Ich wählte ihn und zog mit ihm in ein Haus, das seinen Eltern gehörte, die in Nigeria lebten. Ich war bereit, mit ihm mein Leben zu verbringen, obwohl ich ihn nicht so sehr liebte wie er mich, aber ich fand, ich könne nicht von ihm weg. Er hatte mich in seinen Fängen.

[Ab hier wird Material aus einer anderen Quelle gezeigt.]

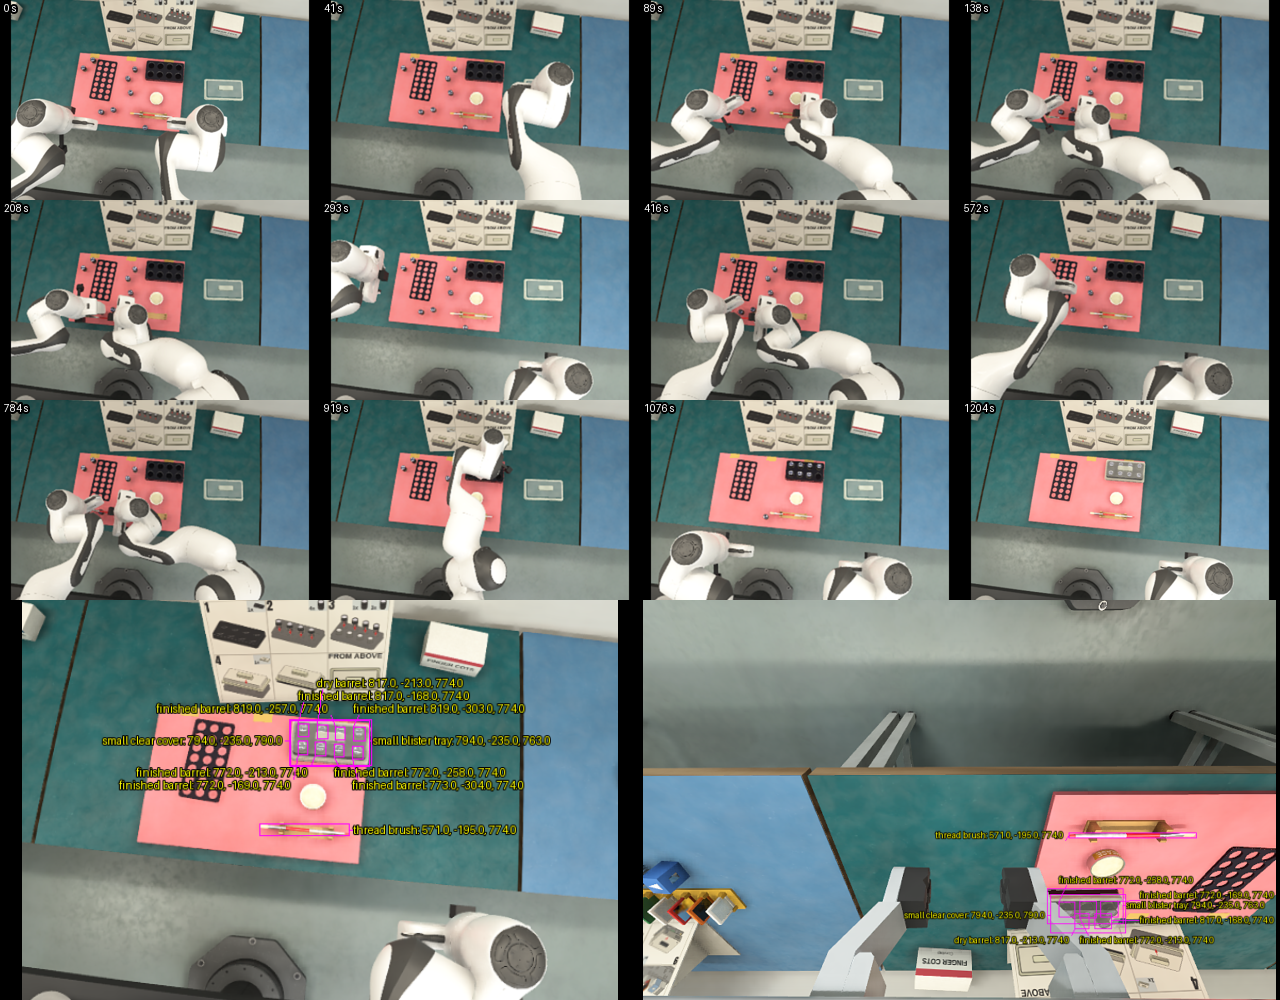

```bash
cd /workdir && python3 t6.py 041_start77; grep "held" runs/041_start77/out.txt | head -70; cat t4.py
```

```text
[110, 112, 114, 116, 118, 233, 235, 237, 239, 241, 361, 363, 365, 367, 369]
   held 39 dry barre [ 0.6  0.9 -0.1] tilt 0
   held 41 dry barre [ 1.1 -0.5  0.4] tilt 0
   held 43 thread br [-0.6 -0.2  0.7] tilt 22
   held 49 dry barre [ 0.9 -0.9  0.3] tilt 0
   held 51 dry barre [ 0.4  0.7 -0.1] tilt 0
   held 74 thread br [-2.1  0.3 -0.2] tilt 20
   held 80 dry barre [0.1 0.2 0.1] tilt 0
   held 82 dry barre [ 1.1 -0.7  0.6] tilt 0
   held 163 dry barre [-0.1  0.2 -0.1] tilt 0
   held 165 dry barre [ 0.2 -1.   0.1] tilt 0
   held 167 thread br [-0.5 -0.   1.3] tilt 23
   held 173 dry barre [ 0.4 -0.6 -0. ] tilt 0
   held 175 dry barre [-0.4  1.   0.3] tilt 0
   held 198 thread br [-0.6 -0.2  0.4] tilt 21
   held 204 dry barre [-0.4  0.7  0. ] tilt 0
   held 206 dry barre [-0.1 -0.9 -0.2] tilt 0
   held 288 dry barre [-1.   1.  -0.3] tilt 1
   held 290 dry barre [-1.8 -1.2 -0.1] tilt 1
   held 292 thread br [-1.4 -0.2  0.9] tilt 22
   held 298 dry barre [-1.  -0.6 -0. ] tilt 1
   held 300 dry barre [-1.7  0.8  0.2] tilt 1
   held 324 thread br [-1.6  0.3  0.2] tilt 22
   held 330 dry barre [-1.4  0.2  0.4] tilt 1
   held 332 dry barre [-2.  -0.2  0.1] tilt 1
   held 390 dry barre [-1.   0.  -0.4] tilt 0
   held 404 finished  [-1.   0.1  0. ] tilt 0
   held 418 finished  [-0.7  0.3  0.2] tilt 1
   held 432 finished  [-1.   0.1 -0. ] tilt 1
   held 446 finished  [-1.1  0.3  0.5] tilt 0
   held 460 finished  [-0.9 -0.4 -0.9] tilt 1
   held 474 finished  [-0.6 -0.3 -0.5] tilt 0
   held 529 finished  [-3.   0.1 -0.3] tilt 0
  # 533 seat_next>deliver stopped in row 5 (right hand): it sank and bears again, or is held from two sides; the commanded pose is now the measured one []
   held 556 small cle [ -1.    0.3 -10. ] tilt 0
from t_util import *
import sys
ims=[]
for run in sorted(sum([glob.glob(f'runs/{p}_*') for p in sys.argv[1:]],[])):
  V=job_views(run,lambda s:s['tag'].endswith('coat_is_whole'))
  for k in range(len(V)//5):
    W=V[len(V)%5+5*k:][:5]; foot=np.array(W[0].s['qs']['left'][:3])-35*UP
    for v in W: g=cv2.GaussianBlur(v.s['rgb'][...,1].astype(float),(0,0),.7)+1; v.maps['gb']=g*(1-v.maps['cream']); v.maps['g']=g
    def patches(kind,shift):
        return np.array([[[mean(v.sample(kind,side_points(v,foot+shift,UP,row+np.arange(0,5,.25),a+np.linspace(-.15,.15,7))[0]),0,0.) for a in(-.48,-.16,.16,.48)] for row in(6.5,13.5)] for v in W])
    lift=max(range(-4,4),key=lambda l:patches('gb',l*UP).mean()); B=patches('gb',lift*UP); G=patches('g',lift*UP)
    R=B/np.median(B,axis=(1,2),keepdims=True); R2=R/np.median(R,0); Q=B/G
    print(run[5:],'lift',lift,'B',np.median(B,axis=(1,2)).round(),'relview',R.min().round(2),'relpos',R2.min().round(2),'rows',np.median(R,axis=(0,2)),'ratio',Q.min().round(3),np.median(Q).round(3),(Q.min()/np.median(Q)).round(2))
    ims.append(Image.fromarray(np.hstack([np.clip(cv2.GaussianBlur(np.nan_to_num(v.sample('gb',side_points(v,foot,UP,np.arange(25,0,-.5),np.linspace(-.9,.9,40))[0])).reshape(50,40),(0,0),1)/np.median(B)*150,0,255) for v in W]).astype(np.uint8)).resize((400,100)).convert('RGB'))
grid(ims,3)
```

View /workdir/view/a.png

Seine Freunde machten sich immer lustig über ihn, dass er von einer so winzigen Frau verführt worden sei. Er wollte nirgendwohin ohne mich. Er war es, der zu guter Letzt meine Nabelschnur durchtrennte, wie ein sanfter Riese. Er nahm mich, und ich wollte mehr und mehr. Aber er glaubte nie, dass er der erste gewesen war. Er sprach zärtlich in mein Ohr, sagte, ich solle ihn anschauen und alles andere vergessen; es war etwas unbequem, aber nicht unerträglich. Ich war froh, als es vorüber war. In dieser ersten Nacht wurde ich schwanger. Jetzt sass ich mit Tony fest, und er machte es mir schwer, mit ihm zu leben. Entweder würde er mich töten oder sich selber etwas antun, drohte er.

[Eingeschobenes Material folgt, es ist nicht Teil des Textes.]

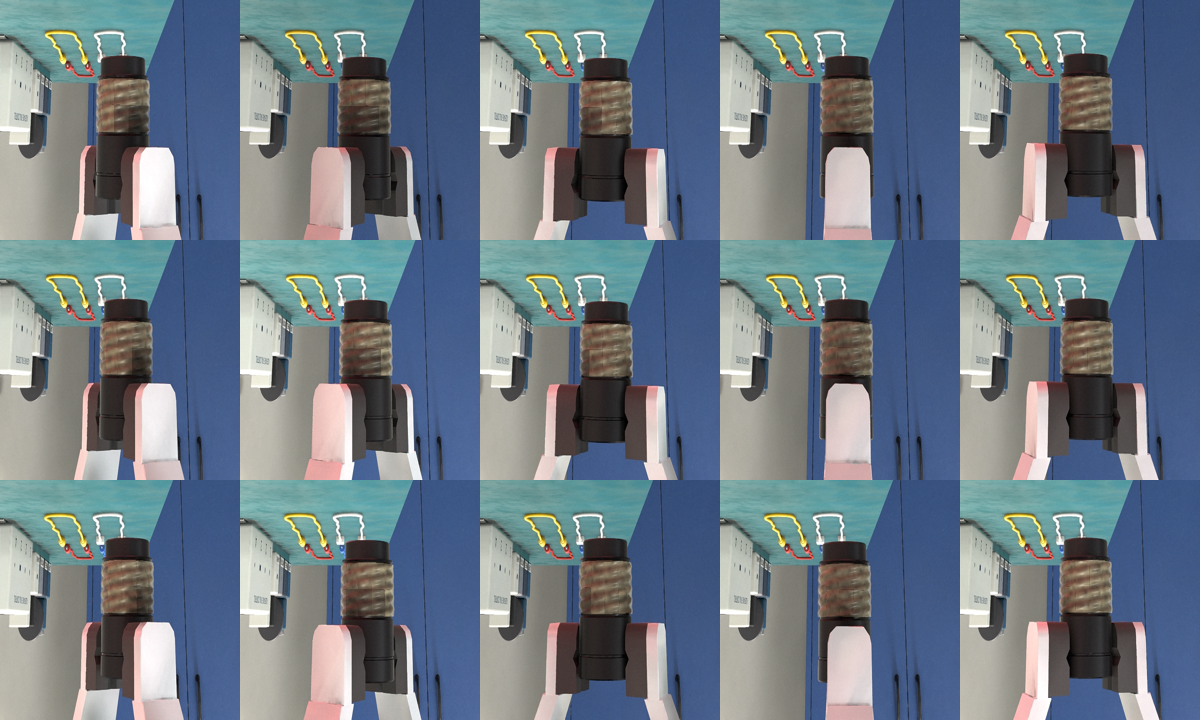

Es war ein Schock zu merken, dass ich schwanger war. Er fand, sein Leben sei zerstört. Er sagte, ich müsse entscheiden, aber er möchte lieber, dass ich es loswerde. Er wisse nicht, wie er das seinem Vater beibringen solle, er müsse studieren, und wir seien viel zu jung. Ich arbeitete weiter als Telefonistin an der Tottenham Court Road und hoffte, es sei falscher Alarm gewesen. Ich wollte nicht sein Leben verderben und war auch nicht sicher, ob es eine gute Idee war, zusammenzuleben, wo ich doch erst achtzehn war.

«Tony», sagte ich einmal im grossen halbdunklen Doppelzimmer zu ihm, «du musst nicht mit mir zusammenbleiben, wenn du nicht willst.» «Du denkst, das sei einfach», sagte er. Er lag auf dem Bett und qualmte drauflos. «Denkst du, es sei einfach für mich, das zu sagen, Tony? Ich habe mir nur überlegt, wie du am besten wegkannst. Lass mich alleine, Tony.» Tony lag immer nur im Bett und las und träumte, er öffnete kaum die Vorhänge, war verschlossen und empfindlich, du konntest kaum an ihn rankommen. Er war mit sich selbst weit weg.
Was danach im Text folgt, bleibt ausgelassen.